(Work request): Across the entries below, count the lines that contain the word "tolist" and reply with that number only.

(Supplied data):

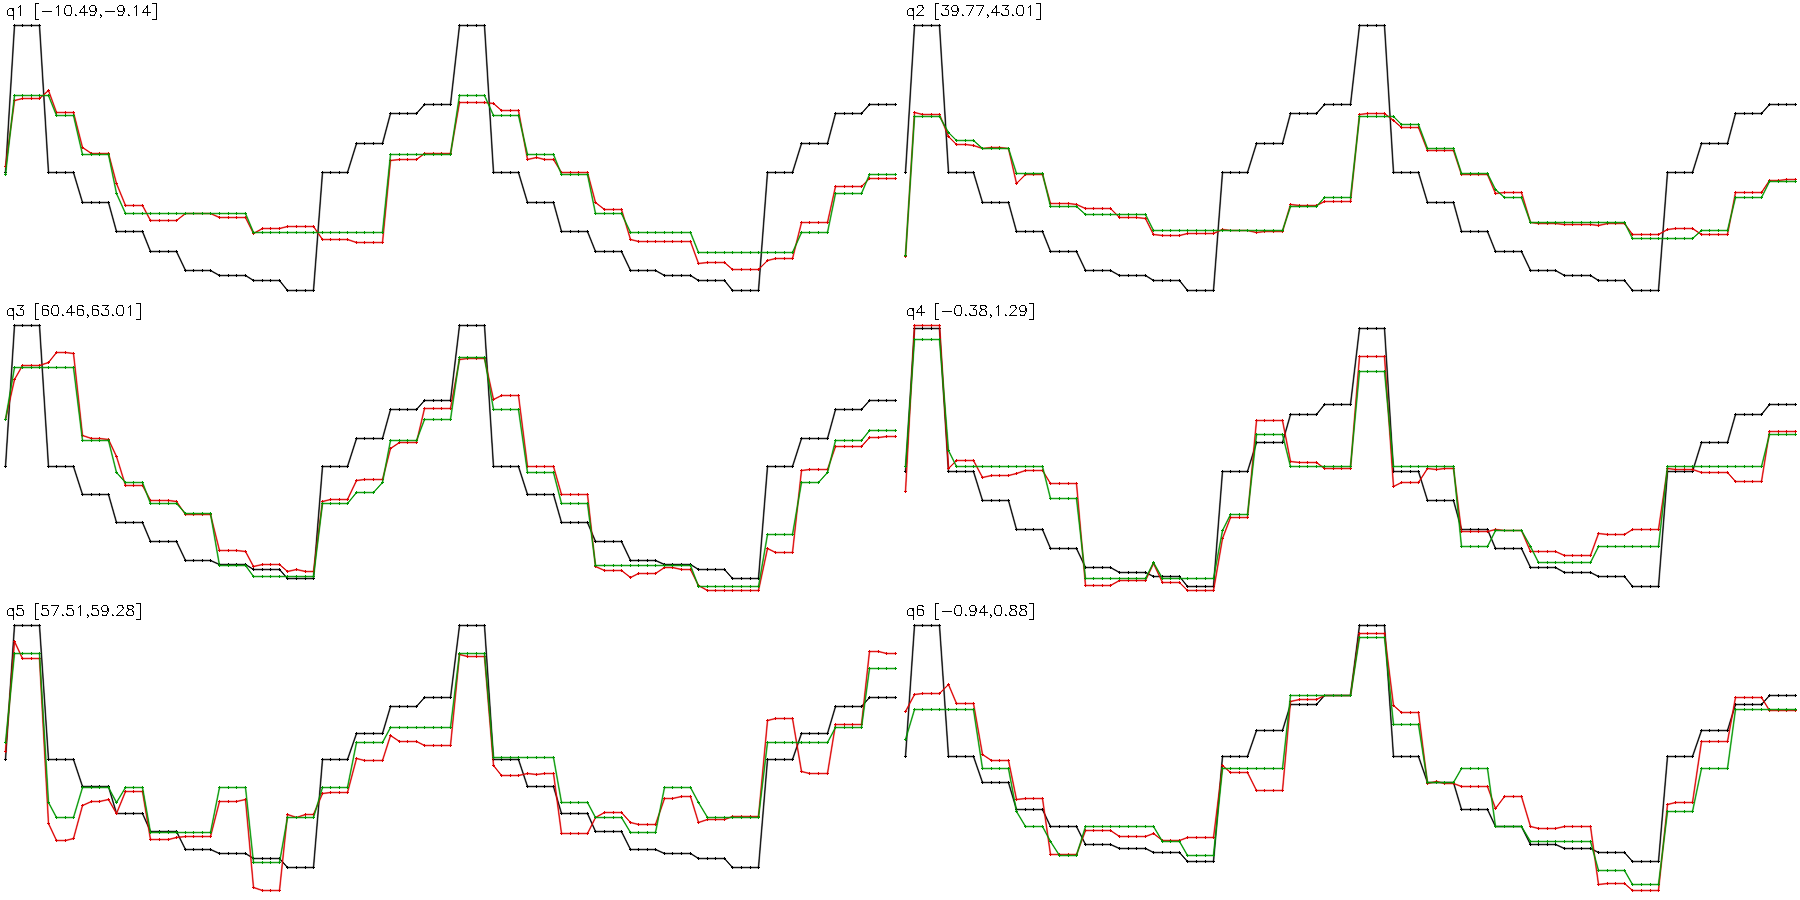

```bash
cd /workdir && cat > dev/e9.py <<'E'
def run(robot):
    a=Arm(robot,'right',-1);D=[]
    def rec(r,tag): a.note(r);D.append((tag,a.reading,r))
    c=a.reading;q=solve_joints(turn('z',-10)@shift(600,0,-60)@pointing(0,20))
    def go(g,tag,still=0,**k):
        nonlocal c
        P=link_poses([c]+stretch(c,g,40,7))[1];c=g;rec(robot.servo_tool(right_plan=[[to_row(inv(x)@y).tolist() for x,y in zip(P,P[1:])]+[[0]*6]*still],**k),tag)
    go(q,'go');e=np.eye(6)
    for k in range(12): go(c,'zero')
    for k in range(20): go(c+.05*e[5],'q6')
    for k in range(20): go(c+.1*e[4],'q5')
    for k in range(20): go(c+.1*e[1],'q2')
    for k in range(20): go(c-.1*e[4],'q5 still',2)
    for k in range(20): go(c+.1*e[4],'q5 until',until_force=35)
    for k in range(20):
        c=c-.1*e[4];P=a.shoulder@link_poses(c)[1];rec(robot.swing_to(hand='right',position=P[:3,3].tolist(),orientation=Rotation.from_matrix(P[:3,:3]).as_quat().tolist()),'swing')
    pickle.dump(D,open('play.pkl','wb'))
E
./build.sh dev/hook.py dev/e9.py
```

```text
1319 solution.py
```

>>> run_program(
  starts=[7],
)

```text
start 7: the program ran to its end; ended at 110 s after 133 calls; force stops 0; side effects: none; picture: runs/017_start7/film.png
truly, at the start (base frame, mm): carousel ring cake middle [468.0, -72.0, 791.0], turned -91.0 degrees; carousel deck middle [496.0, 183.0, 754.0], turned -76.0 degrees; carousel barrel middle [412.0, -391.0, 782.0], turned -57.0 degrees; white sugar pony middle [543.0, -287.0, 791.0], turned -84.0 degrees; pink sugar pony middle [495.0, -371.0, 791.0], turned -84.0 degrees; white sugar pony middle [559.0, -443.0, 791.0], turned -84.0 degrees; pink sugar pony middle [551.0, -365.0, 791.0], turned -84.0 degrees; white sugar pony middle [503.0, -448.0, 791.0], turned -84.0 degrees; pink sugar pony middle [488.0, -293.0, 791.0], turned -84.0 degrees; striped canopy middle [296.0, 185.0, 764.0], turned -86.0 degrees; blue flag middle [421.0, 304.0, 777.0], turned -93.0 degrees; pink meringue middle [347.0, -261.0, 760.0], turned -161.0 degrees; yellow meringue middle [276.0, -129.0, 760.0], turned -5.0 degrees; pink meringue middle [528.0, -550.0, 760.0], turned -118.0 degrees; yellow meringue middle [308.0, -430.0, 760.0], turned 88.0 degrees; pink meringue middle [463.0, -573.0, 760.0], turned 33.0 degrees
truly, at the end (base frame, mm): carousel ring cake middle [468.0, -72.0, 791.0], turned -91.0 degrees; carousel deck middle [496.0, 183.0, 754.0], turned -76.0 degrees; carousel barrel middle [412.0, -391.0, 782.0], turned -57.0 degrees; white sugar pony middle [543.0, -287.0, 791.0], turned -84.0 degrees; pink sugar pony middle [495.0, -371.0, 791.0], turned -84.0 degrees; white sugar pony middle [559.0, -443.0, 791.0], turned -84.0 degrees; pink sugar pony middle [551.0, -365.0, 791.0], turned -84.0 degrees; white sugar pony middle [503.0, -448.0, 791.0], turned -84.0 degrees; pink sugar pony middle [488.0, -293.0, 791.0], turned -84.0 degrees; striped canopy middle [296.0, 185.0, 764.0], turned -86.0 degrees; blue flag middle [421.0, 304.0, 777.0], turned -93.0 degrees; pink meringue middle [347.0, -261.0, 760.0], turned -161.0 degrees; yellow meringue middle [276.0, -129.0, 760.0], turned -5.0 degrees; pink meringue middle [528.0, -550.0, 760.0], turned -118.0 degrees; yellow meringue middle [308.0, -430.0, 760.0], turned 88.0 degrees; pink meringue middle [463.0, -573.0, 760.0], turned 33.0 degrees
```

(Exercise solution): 2